Tuesday, March 24, 2009

Come To My Arms, My Beamish Boy

The past four days were spent sitting in a not-so-lovely grotto of statistical formulae. I had a Statistics mid-term; this is not a subject that is reflexive for me. If you want me to put pen to paper or write a song, do an interpretive pas de une, sculpt with found objects, mime, joke, cut up text from Paradise Lost and collage it into something new – in other words, be singularly right-brained, mutable, incomprehensible even – then fantastic: you shall find yourself Welcome To My World of Wonderment.

The margins of my school notes are populated by octopus and cuttlefish, with heads of roses, cupcakes, crab carapaces. Muscular men, multiple moustaches, ladies turned into gentlemen: these are my soothing companions to the summation of n squared times its probability. I’ve been patrolling my own borders with these characters since I can remember, and while they’re a comforting protection, they are also defensive, a diversion from whatever’s threatening me.

Mathematics is a threat. Rather, my perception of mathematics is that it is a threat. There’s something about the action of testosterone, however, on this former lady-brain, that has created, if not an opening, at least a beginning of an understanding. I find myself in less of a panic around all things algebraic, is what I’m saying to you. Now, you might posit that this is an effect of study, or of maturity even, and I will assent; these things have certainly abated my abject terror of calculation.

But the level of my dread, my incomprehension, my capacity for sheer dissociative terror, cannot be underestimated.

Nine months into hormone therapy, I find myself understanding what it is I don’t know. I understand how I need my information packaged. The free-floating alarm is contained by this new capacity. I am teachable. Some part of my foot is connected to earth.

Everything about being a lady, for me, was scattershot, gaseous, dilute. It was my version of the reknown female empathy, our relatedness to others, our Aquarian ability to merge air and make connections in space. The hormonal male has a heat-seeking capacity the hormonal female did not, at least in this body. I can zero in; I feel less pixilated. Untethered is the word that comes to mind, pre-T.

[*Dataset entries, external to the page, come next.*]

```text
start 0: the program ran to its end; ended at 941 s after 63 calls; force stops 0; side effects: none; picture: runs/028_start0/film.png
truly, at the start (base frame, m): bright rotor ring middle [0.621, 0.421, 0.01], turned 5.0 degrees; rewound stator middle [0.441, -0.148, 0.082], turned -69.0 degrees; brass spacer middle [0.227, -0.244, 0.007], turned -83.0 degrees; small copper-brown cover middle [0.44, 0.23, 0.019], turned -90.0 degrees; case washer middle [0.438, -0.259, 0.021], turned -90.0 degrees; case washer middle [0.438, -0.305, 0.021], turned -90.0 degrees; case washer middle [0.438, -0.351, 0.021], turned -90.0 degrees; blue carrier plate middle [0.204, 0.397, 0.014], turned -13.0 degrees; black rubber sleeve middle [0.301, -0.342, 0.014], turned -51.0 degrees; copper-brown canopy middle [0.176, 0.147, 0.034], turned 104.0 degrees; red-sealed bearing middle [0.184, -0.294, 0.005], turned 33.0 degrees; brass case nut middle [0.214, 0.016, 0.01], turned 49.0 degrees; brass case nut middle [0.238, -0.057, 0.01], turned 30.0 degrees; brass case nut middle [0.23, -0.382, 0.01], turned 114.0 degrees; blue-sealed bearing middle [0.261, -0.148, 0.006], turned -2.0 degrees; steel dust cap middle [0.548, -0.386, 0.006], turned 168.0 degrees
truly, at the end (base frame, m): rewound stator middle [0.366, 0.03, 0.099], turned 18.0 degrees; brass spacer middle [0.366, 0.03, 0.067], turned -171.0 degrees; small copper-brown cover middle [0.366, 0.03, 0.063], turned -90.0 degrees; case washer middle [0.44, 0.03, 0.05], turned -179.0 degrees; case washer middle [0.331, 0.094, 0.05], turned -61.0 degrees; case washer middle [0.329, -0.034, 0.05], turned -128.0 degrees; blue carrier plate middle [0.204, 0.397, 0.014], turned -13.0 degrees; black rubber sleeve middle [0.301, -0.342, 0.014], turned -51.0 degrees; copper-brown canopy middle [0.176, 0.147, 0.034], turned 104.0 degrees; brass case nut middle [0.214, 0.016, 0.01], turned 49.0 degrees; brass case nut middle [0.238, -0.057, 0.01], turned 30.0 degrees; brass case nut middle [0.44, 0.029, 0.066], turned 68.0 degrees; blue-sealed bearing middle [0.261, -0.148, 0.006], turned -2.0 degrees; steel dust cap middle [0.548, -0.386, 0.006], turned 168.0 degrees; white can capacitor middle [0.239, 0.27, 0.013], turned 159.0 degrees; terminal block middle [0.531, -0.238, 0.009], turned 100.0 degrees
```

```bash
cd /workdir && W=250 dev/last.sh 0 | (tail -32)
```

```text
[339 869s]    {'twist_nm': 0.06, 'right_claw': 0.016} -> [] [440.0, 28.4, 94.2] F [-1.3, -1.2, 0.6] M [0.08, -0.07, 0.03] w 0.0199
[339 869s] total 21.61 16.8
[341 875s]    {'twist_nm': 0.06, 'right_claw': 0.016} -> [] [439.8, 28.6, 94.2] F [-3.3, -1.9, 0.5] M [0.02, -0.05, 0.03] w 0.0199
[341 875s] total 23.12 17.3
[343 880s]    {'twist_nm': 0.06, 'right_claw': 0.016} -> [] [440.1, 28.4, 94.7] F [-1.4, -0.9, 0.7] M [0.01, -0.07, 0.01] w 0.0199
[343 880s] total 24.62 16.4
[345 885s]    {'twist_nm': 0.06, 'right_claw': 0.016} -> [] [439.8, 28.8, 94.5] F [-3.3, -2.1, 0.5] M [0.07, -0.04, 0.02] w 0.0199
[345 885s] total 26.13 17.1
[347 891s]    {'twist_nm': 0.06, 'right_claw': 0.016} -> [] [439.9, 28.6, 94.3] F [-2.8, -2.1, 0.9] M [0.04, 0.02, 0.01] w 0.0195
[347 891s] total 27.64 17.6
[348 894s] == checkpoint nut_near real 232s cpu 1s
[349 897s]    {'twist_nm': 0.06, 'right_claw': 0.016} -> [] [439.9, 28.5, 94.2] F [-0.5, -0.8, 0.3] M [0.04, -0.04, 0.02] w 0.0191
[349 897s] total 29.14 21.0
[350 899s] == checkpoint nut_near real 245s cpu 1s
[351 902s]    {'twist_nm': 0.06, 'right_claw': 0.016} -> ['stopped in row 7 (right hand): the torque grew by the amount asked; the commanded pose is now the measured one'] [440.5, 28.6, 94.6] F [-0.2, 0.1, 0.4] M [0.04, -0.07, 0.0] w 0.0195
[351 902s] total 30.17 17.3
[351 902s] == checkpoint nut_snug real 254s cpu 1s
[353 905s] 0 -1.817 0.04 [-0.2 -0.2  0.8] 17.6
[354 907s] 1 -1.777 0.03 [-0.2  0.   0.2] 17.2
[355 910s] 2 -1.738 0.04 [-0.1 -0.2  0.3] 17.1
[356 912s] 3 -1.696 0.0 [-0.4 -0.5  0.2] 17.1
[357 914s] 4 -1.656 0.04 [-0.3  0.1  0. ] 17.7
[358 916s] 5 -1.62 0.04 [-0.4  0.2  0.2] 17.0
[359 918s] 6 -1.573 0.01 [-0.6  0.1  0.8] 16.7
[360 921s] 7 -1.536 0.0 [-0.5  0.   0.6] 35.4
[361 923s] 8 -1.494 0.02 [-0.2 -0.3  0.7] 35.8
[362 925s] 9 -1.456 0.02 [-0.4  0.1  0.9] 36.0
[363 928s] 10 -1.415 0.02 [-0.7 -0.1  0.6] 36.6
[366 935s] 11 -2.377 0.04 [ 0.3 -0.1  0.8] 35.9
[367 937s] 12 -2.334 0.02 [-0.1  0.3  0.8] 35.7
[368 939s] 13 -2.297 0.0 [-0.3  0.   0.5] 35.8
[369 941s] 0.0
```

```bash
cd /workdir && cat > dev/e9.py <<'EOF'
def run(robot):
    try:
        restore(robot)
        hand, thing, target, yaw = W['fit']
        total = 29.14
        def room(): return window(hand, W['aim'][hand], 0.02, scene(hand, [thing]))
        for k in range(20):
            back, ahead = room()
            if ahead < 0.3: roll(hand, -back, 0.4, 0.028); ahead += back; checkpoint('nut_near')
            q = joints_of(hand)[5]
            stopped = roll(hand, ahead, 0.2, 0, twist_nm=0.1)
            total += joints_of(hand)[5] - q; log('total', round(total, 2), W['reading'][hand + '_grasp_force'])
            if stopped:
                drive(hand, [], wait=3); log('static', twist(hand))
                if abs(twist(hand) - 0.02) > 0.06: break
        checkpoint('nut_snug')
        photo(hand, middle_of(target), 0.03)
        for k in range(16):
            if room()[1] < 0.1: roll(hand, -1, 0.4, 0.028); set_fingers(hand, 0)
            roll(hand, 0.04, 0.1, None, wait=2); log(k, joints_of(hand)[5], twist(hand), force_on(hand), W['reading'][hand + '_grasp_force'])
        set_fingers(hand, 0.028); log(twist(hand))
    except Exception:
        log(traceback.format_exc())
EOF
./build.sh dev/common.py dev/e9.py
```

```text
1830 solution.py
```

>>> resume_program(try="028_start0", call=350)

For observers the clarity and definition is less sure. I was having coffee with my sweet friend Sarah at Open Eye when she startled me by telling me it pained her to watch me interact with certain people, groups – that in these particular herds I was some kind of token, not truly accepted. This explication was very different from my own, admittedly block-headed, experiences. I can be mercifully unaware to the challenges my transition presents to others and I can definitely be ridiculously Sally Fieldian with the “you like me, you really like me’s.” Other times I’ve bristled, and challenged people to do better, better with the pronouns, better with their breezy invocation of the “tranny voice,” the parody of a deep, masculine attempt at femininity which I find painfully offensive, even as I am chortling at my own crackity-crack, T-induced, manvox.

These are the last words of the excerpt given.